Fourth, polydactyly and syndactyly were more common in urban areas than rural areas. There were also different results from different studies. E.g., Dai et al. found a higher prevalence of syndactyly in urban areas [14]; Zhou et al. found no significant difference in the prevalence of polydactyly between urban and rural areas [13]. There are several reasons for this phenomenon. On the one hand, due to differences in socioeconomic conditions between urban and rural areas, there may be differences in hospital delivery rates and diagnosis rates [42]. It is also the reason for many specific defects, such as congenital heart defects, hypospadias, cleft palate, and Down syndrome, which are more common in urban areas than in rural areas [33, 43]. On the other hand, differences in some factors between urban and rural areas may also contribute to polydactyly and syndactyly, such as air pollution and hazardous chemicals [22, 44, 45]. However, those factors were not included in our study due to data limitations, which were rarely addressed in previous studies. Our findings provide clues for future research.

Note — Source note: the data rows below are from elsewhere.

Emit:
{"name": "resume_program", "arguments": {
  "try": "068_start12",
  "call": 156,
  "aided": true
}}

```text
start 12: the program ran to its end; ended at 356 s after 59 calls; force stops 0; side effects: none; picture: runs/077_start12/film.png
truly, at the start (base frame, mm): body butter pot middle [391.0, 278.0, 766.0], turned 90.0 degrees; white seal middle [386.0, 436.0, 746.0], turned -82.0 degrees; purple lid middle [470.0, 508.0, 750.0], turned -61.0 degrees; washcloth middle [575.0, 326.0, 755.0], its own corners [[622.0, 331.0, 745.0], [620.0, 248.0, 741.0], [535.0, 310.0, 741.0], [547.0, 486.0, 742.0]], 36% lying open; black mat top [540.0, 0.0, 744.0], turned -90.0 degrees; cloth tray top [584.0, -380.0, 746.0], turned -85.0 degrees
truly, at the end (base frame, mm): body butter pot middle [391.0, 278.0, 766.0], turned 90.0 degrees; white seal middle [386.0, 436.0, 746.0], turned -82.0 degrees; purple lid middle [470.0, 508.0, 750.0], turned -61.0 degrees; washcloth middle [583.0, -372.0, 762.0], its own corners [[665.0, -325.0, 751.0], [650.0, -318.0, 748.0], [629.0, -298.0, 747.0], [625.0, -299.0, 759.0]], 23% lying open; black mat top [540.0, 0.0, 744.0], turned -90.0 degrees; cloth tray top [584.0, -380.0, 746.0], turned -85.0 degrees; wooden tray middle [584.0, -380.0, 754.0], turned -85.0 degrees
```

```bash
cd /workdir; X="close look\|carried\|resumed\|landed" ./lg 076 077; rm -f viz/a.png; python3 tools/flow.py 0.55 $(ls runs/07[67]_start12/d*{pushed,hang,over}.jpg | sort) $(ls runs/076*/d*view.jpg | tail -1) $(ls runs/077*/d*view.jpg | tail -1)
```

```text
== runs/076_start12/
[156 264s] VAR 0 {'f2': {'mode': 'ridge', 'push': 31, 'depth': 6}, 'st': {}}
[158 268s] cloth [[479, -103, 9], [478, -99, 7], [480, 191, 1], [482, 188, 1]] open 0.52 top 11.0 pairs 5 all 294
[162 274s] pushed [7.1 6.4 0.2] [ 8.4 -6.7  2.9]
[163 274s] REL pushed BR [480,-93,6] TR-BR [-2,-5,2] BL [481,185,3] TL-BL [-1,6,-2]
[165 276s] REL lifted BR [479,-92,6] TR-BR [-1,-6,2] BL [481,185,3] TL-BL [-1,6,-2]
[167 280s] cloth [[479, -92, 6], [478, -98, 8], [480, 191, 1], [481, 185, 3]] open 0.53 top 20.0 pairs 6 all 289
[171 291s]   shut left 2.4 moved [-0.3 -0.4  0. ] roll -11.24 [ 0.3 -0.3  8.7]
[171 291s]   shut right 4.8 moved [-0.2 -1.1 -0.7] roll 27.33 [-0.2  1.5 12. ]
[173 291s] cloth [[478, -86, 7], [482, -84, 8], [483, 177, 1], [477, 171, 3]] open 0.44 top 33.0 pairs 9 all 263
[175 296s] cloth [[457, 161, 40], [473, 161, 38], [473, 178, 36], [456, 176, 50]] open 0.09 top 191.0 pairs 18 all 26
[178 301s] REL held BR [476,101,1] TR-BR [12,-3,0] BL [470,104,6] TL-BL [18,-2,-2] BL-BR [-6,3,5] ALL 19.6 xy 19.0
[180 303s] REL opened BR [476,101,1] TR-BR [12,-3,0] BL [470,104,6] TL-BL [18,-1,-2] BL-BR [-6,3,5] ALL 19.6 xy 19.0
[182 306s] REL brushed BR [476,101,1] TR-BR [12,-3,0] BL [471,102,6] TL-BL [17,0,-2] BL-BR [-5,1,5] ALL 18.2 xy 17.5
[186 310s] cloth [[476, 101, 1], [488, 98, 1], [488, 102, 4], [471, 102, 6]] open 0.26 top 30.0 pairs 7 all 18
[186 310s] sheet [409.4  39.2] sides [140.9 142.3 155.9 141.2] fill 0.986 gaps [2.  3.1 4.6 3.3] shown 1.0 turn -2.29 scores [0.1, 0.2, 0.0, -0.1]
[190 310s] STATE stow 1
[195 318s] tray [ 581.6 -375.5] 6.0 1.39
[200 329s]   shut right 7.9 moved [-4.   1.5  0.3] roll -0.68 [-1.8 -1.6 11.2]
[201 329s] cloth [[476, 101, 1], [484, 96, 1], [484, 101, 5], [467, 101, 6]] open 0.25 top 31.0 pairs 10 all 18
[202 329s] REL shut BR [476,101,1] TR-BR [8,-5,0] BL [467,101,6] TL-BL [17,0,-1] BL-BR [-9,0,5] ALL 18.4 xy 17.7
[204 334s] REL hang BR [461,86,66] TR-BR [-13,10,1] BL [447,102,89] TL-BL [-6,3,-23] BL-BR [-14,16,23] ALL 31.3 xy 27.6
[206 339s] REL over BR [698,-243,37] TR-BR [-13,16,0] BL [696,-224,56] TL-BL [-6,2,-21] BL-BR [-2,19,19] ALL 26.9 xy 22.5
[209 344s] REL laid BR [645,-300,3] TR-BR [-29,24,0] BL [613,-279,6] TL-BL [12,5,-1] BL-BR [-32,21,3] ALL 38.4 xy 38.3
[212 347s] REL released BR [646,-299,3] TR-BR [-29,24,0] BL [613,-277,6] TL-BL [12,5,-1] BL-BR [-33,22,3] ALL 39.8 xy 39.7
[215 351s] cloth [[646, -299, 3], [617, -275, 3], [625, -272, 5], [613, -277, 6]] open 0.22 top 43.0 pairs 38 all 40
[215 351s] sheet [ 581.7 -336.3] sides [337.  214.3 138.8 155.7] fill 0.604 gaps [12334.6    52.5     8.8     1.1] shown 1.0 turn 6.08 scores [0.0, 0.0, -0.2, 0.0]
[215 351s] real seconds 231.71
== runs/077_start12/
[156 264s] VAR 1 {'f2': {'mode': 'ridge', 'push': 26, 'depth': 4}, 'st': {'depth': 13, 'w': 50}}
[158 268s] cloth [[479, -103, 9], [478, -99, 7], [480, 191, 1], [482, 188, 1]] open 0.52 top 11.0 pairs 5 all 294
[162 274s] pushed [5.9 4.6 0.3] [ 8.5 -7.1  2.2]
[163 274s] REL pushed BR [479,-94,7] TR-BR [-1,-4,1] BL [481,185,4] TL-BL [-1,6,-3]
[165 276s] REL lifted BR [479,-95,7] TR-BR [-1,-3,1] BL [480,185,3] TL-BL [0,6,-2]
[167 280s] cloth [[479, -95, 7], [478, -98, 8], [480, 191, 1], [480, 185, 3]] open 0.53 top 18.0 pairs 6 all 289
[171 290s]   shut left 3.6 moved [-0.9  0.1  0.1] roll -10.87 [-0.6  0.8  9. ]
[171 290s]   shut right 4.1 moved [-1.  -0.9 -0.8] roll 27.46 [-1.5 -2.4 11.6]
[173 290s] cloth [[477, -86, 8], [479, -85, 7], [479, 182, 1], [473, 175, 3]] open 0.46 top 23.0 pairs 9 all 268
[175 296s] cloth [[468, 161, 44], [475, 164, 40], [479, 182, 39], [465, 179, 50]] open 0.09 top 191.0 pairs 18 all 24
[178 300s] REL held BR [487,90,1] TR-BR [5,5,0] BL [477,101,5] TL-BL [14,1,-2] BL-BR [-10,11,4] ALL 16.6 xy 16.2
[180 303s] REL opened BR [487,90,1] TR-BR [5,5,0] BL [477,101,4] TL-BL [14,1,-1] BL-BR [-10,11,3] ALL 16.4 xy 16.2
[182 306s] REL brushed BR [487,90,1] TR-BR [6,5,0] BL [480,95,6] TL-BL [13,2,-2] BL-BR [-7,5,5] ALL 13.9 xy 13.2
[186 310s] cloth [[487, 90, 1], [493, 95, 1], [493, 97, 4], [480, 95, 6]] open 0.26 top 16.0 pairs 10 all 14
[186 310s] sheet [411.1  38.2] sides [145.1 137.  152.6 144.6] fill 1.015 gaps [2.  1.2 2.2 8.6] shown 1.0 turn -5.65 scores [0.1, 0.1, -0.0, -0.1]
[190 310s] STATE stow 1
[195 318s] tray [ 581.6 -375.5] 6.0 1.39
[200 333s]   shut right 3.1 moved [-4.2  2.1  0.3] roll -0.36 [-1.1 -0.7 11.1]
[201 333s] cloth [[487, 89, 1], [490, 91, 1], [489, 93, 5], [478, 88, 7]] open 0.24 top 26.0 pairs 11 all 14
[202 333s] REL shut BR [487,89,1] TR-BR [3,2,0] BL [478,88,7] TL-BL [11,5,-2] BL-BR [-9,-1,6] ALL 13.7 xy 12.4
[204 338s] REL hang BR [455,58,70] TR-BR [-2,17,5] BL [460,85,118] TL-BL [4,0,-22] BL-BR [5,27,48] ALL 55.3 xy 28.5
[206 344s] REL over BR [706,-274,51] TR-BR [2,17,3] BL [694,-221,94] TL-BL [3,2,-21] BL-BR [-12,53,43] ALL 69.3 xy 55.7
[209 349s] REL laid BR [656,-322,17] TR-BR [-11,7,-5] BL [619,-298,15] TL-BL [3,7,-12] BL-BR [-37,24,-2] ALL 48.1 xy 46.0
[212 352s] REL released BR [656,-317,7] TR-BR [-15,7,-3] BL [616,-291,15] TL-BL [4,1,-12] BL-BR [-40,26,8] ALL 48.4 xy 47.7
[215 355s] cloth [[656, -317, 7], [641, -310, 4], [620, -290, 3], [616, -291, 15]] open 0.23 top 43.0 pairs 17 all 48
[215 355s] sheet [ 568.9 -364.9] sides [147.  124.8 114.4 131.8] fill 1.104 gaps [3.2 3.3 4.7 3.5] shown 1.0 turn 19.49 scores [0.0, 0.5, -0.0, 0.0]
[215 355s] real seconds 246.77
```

Fifth, low (< 20) or advanced (≥ 35) maternal age were associated with polydactyly. Several studies also found higher prevalences of polydactyly in low maternal age [33, 46, 47]. Jennita et al. found that low maternal age was not associated with polydactyly after adjusting for parity [47]. However, few studies reported higher prevalences of polydactyly in advanced maternal age. In addition, the occurrence of syndactyly appeared independent of maternal age, consistent with several previous studies [33, 48]. However, Hay et al. found a positive relation between increasing maternal age and increasing prevalence of syndactyly [49]. It indicates that low or advanced maternal age may contribute to those results, or some risk factors are more common in low or advanced maternal age, while maternal age is a confounding factor. Moreover, the higher prevalence of polydactyly in low or advanced maternal age may be caused mainly by hand polydactyly but not foot polydactyly, which was similar to the difference between males and females. Castilla et al. believed that the rudimentary structure of upper limb digits in humans gives less margin for developmental errors and a more common under-ascertainment of defective toes [50]. Our findings seem to support this view. Our findings make some original contributions to the field.

Some things could be improved in our study. First, we have realized that a regression analysis of risk factors for congenital malformations (polydactyly and syndactyly) such as male gender, city, and maternal age was important. However, since in the Birth Defects Surveillance System, reports of the number of births (mainly grouped by sex, residence, and maternal age) and case cards of congenital malformations were collected separately, we were unable to combine them. Therefore, we were unable to perform a regression analysis of risk factors for congenital malformations. Moreover, we were unable to calculate the prevalence of polydactyly and syndactyly by demographic characteristics except for sex, residence, and maternal age. Second, some potential factors for polydactyly and syndactyly were not included due to data limitations, such as parity and paternal age. Third, many cases had multiple specific defects. However, we did not analyze it. Fourth, our study did not provide genetic types for polydactyly and syndactyly. More studies need to be done in the future.

Conclusion

In summary, we have described the prevalence and epidemiology of polydactyly and syndactyly from hospital-based surveillance in Hunan Province, China, 2016–2020. Our findings make some original contributions to the field, which may be valuable for future research.